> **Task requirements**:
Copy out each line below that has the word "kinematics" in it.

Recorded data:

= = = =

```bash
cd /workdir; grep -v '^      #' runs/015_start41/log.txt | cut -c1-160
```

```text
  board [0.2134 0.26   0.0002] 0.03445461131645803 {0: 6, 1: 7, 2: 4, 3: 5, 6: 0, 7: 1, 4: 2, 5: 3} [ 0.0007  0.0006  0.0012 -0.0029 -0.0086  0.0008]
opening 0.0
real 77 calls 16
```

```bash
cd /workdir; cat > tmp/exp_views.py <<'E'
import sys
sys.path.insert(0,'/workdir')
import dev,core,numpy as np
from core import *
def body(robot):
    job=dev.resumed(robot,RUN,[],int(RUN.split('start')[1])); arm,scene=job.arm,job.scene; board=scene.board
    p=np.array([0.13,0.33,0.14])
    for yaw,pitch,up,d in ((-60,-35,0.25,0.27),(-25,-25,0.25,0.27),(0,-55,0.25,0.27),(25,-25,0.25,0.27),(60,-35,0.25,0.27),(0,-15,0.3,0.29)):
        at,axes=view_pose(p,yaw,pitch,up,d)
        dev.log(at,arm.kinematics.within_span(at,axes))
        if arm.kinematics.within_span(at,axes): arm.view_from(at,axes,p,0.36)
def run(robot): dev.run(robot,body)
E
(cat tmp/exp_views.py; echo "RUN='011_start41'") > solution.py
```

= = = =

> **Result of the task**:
        dev.log(at,arm.kinematics.within_span(at,axes))
        if arm.kinematics.within_span(at,axes): arm.view_from(at,axes,p,0.36)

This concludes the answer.